John Dreyer

Personal information
- Full name: John Brian Dreyer
- Date of birth: 11 June 1963 (age 63)
- Place of birth: Alnwick, Northumberland, England
- Height: 6 ft 0 in (1.83 m)
- Positions: Defender; midfielder;

Senior career*
- Years: Team / Apps / (Gls)
- 1984–1985: Wallingford Town
- 1985–1988: Oxford United / 60 / (2)
- 1985: → Torquay United (loan) / 5 / (0)
- 1988: → Fulham (loan) / 12 / (2)
- 1988–1994: Luton Town / 214 / (13)
- 1994–1996: Stoke City / 49 / (3)
- 1995: → Bolton Wanderers (loan) / 2 / (0)
- 1996–2000: Bradford City / 80 / (2)
- 2000–2001: Cambridge United / 40 / (0)
- 2001–2003: Stevenage Borough / 26 / (0)
- Total:  / 488 / (22)

Managerial career
- 2003: Stevenage Borough
- 2003–2004: Maidenhead United
- 2012–2015: Preston North End (Assistant Manager)
- 2013: Preston North End (Caretaker)
- 2017: Southport (Assistant Manager)
- 2018: Ware
- 2019–2020: Oldham Athletic (Assistant Manager)
- 2022–2023: Barnet (Assistant Manager)
- 2023–2024: Burton Albion (Assistant Manager)

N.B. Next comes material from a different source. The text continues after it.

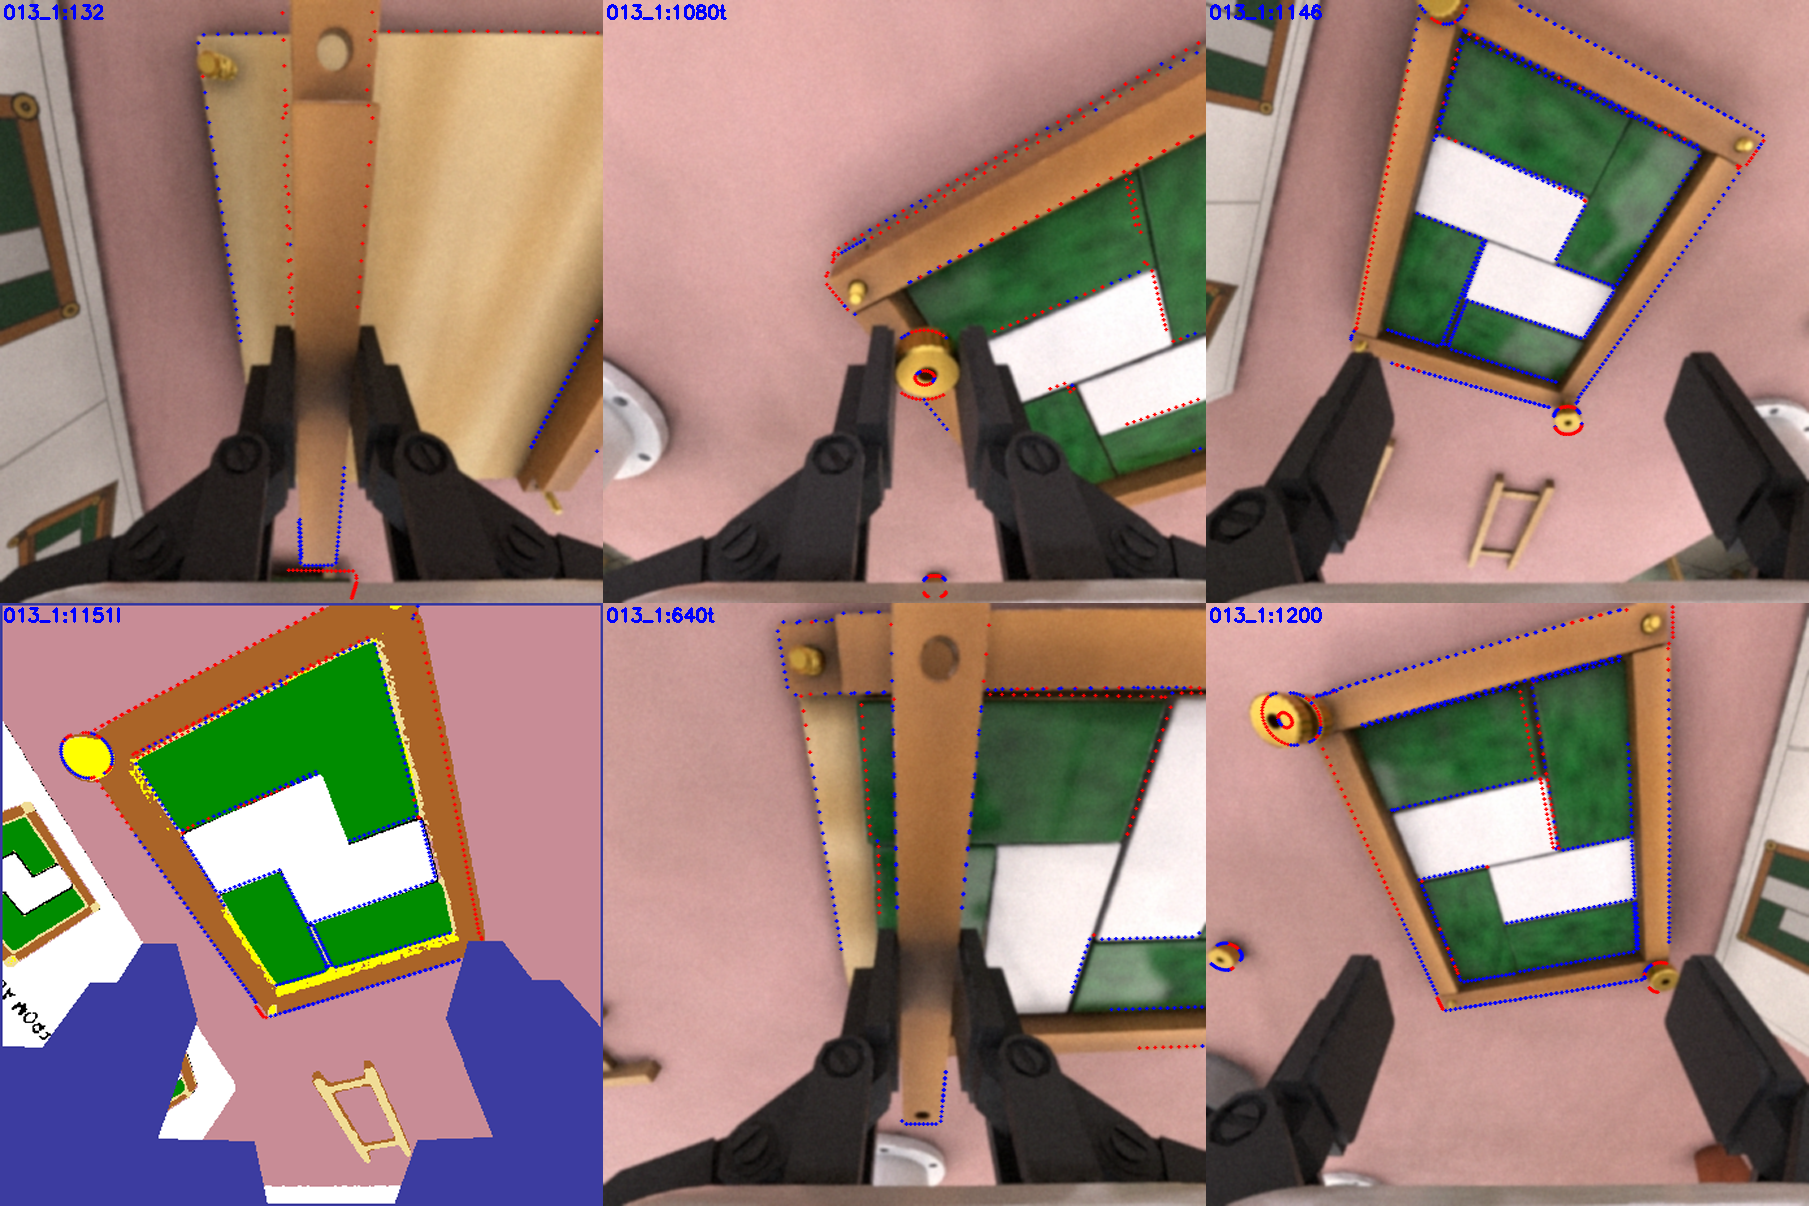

= John Dreyer (footballer) =

English footballer and manager (born 1963)

John Brian Dreyer (born 11 June 1963) is an English former professional footballer and manager who played in defence and midfield.

==Playing career==
Born in Alnwick, Northumberland, Dreyer started his career with Wallingford Town, leaving to join Oxford United in January 1985. He joined Torquay United on loan in December 1985 and made his league debut, for Torquay, on 14 December in a 1–1 draw at home to Cambridge United. He returned to Oxford on 13 January 1986, but moved on loan again on 27 March 1986, joining Fulham until the end of the season. He broke into the Oxford first team the following season, playing 60 times before a £140,000 move to Luton Town on 27 June 1988.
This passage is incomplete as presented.